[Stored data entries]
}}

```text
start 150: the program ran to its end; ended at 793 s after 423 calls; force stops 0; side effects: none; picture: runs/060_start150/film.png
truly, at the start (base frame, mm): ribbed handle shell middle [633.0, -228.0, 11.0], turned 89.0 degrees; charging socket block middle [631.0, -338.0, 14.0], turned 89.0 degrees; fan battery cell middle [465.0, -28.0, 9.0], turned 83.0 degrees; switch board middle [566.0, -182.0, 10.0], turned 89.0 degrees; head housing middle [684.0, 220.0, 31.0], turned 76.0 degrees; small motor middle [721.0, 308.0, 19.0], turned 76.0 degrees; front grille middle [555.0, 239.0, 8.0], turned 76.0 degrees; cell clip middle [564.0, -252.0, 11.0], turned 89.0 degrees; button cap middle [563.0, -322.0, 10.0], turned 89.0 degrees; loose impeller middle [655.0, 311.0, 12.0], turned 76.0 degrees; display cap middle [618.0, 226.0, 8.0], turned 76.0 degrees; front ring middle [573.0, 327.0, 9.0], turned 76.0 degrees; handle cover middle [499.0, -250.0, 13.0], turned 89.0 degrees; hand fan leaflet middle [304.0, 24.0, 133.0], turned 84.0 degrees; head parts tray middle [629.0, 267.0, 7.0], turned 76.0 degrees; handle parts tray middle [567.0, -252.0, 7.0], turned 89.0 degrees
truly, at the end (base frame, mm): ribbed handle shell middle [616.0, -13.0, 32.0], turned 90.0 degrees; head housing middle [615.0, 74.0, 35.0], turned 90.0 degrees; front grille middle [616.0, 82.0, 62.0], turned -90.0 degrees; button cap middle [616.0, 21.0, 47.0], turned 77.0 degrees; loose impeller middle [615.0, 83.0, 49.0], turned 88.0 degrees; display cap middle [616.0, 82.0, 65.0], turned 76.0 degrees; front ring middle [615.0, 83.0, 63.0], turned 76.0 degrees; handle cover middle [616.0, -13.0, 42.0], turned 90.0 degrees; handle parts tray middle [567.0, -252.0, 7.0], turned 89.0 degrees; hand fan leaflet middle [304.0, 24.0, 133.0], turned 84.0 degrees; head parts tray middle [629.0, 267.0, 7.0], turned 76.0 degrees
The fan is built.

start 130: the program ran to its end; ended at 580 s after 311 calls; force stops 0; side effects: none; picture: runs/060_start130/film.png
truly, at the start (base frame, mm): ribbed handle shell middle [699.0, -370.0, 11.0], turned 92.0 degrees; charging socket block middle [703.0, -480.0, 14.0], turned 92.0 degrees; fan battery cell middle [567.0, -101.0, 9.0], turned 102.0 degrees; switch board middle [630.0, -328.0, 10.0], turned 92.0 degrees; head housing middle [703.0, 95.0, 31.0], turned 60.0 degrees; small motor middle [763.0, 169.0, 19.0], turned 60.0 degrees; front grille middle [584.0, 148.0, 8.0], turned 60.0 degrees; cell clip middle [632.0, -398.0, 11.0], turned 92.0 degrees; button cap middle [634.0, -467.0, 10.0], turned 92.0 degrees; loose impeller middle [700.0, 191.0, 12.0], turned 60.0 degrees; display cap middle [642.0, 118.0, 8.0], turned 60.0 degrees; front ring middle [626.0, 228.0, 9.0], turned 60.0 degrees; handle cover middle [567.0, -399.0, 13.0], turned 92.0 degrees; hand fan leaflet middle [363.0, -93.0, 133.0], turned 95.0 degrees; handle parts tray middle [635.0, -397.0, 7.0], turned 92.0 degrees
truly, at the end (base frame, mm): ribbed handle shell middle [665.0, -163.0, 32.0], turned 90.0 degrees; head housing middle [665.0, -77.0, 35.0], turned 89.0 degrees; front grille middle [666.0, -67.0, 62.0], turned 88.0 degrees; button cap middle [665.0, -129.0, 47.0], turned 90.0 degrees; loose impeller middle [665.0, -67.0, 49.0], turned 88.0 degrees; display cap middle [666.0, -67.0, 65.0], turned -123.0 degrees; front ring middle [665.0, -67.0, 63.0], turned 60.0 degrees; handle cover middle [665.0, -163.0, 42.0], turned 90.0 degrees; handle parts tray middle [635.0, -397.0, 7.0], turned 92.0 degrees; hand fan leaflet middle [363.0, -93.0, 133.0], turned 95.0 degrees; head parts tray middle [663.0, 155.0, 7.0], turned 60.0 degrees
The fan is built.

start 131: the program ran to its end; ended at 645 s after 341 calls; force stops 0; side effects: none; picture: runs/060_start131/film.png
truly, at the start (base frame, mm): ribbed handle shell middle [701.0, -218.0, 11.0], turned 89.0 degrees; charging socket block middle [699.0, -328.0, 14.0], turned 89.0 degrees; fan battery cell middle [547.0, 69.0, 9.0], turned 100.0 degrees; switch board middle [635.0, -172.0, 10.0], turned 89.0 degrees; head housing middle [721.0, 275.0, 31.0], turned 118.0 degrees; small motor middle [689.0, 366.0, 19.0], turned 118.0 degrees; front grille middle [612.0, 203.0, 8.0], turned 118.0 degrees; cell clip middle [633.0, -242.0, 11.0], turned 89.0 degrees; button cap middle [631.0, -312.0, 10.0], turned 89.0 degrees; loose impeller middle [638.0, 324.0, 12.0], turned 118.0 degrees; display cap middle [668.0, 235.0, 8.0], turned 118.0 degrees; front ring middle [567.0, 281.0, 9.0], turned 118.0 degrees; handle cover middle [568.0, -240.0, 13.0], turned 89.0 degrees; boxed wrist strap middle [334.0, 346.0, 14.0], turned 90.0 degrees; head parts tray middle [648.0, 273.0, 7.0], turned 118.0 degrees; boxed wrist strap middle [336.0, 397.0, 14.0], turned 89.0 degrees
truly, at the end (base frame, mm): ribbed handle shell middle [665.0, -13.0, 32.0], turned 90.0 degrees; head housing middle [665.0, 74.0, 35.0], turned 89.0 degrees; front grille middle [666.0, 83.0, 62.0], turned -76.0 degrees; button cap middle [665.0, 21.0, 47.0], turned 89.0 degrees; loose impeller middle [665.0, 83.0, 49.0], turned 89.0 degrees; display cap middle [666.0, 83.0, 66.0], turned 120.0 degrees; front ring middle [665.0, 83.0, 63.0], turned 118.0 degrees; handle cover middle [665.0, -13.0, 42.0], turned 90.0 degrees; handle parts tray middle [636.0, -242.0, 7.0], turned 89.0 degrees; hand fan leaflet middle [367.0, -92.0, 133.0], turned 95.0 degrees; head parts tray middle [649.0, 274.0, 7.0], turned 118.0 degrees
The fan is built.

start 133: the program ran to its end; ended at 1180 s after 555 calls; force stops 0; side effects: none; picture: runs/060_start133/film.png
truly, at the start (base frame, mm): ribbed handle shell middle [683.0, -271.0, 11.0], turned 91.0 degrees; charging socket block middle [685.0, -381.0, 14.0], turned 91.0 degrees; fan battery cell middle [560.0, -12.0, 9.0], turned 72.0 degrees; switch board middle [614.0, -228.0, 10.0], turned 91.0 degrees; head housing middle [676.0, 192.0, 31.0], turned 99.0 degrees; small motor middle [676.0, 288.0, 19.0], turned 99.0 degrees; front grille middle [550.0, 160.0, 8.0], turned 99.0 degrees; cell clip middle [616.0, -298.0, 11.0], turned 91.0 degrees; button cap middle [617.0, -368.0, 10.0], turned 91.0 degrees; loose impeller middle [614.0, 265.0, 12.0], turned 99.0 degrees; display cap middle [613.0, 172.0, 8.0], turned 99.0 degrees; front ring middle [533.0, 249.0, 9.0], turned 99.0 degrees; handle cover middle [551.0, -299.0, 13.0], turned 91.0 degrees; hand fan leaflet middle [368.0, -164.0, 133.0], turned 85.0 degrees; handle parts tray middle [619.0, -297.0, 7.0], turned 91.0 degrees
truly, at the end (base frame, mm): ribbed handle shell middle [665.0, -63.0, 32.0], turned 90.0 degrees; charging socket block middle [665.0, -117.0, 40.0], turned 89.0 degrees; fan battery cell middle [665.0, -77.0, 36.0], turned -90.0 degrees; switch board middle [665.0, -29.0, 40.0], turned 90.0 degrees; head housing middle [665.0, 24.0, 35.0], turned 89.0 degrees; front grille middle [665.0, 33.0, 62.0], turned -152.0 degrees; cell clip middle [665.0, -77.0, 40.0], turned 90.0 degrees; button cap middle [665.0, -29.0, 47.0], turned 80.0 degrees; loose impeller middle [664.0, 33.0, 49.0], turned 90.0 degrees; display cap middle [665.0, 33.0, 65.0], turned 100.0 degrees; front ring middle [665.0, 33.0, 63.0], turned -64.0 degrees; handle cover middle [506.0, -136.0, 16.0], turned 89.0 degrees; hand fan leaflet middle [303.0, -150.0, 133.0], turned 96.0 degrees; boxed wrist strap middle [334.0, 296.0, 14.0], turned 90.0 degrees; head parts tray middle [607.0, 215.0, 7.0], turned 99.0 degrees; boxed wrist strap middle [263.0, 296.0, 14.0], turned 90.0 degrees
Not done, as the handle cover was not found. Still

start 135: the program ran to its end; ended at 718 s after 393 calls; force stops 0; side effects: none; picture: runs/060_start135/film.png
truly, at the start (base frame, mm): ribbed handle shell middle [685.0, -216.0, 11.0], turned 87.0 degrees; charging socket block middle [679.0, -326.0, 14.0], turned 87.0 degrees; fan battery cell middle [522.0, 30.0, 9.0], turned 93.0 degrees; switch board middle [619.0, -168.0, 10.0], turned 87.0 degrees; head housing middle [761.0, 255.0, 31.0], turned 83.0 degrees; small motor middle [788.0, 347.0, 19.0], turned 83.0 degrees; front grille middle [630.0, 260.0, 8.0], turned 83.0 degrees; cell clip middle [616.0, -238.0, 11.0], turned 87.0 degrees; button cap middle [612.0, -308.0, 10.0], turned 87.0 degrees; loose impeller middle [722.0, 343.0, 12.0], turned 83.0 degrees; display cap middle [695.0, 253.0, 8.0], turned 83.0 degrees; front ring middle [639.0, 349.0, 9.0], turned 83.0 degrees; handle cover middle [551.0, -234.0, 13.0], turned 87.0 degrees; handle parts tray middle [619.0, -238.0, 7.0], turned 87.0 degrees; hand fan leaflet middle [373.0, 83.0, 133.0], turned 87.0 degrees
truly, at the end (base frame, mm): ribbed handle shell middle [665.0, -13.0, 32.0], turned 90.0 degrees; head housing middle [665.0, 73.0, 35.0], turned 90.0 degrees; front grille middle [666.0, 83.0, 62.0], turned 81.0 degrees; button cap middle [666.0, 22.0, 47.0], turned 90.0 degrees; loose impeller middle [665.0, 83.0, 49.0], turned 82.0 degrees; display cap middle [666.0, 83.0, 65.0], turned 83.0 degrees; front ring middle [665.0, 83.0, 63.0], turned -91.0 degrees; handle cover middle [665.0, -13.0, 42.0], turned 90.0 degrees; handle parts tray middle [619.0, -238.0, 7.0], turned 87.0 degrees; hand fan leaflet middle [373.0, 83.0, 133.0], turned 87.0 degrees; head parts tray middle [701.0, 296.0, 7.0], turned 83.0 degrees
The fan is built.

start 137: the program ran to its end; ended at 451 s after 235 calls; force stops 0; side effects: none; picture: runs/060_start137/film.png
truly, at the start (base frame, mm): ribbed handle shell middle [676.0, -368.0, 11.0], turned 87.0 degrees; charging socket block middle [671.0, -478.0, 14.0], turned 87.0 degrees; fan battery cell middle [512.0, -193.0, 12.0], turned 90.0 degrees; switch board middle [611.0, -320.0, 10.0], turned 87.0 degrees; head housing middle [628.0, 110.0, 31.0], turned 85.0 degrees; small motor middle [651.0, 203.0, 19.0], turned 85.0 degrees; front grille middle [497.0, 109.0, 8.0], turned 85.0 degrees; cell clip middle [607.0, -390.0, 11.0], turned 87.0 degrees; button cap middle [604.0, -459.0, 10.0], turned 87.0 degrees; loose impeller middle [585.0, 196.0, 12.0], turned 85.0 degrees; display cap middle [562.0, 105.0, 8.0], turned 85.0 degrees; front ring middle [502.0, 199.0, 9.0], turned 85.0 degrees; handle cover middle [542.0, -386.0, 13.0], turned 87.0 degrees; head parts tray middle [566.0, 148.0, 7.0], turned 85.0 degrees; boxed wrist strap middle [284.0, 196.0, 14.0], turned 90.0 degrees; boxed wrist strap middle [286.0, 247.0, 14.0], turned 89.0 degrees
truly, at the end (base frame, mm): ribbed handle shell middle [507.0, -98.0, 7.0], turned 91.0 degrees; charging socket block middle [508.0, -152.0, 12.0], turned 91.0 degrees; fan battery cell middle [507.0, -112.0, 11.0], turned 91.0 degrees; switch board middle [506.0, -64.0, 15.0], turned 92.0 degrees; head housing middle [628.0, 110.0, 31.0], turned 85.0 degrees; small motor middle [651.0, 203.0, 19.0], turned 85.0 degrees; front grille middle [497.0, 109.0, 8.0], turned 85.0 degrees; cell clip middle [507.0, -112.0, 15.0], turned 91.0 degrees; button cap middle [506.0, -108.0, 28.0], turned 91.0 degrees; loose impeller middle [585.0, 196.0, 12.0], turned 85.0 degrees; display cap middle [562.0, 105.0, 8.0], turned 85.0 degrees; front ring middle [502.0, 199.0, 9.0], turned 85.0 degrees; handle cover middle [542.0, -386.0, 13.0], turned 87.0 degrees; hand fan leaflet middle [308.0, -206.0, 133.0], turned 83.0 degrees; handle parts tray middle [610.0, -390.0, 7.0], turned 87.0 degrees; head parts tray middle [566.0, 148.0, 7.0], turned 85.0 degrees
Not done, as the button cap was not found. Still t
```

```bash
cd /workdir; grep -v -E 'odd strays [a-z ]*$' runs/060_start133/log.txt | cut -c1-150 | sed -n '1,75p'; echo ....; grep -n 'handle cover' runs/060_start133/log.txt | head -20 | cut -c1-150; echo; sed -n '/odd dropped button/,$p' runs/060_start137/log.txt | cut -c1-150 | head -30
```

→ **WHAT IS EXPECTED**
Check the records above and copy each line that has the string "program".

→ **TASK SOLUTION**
start 150: the program ran to its end; ended at 793 s after 423 calls; force stops 0; side effects: none; picture: runs/060_start150/film.png
start 130: the program ran to its end; ended at 580 s after 311 calls; force stops 0; side effects: none; picture: runs/060_start130/film.png
start 131: the program ran to its end; ended at 645 s after 341 calls; force stops 0; side effects: none; picture: runs/060_start131/film.png
start 133: the program ran to its end; ended at 1180 s after 555 calls; force stops 0; side effects: none; picture: runs/060_start133/film.png
start 135: the program ran to its end; ended at 718 s after 393 calls; force stops 0; side effects: none; picture: runs/060_start135/film.png
start 137: the program ran to its end; ended at 451 s after 235 calls; force stops 0; side effects: none; picture: runs/060_start137/film.png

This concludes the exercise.